For instance, Talor Gooch won the world’s biggest pro golf event of the week (LIV Golf Adelaide) and fell two spots in the world rankings.
“I think that they need to come to a resolution, or it will become obsolete,” said DeChambeau. “It’s pretty much obsolete as of right now. But again, if the majors and everything continue to have that as their ranking system, then they are biting it quite heavily.”
“If you’re saying these tournaments are the best in the world, you’ve got to have the best there,” said Watson. “To keep them out or to make them lose world ranking points is not the right way to go.
“I’ve said it, and I’m going to say it again – I believe we’ve just got to focus on the tours and our league, and the top players.”

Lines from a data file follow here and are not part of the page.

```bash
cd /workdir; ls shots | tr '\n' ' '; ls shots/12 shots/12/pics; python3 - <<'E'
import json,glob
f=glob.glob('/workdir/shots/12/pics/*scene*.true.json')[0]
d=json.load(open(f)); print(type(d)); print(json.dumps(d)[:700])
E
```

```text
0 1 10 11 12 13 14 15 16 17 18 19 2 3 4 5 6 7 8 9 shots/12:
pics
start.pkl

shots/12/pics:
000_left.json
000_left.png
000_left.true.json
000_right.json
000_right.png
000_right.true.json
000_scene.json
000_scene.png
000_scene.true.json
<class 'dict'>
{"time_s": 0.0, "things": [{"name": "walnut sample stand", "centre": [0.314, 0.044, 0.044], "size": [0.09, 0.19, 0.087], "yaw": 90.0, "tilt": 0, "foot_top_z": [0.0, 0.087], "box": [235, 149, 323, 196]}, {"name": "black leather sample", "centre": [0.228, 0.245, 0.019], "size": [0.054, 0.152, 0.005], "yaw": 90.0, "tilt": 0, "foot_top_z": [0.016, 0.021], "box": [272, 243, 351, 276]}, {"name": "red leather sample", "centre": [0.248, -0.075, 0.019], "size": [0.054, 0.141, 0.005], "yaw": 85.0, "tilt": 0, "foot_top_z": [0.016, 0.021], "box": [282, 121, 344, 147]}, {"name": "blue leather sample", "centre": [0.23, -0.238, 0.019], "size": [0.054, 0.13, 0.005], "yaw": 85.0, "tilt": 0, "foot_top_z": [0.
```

LIV Golf has a season-long individual ranking system that awards the top 24 players in each regular-season tournament with a weighted number of points based on their result. Through the first four events this season, 4Aces member Peter Uihlein leads the points race as the only player with top-10 finishes in each tournament. Crushers GC’s Charles Howell III, the winner of the season opener in Mayakoba, is second; Talor Gooch, last week’s winner in Adelaide, ranks third.
None are exempt for the 2023 PGA Championship.
Other tours have similar points standings, including the Asian Tour’s Order of Merit, the PGA Tour’s FedExCup and the DP World Tour’s Race to Dubai.
Mickelson is confident a solution will eventually be reached that will provide the majors with the best fields in golf.
“If you’re one of the majors, if you’re the Masters, you’re not looking at, ‘We should keep these guys out,’” Mickelson said. “You’re saying to yourself, ‘We want to have the best field, we want to have the best players, and these guys added a lot to the tournament this year at the Masters. How do we get them included?’
“If the World Golf Rankings doesn’t find a way to be inclusive, then the majors will just find another way to include LIV because it’s no longer a credible way. So it will all iron itself out for the simple reason that it’s in the best interest of everybody, especially the tournaments, the majors, to have the best players.”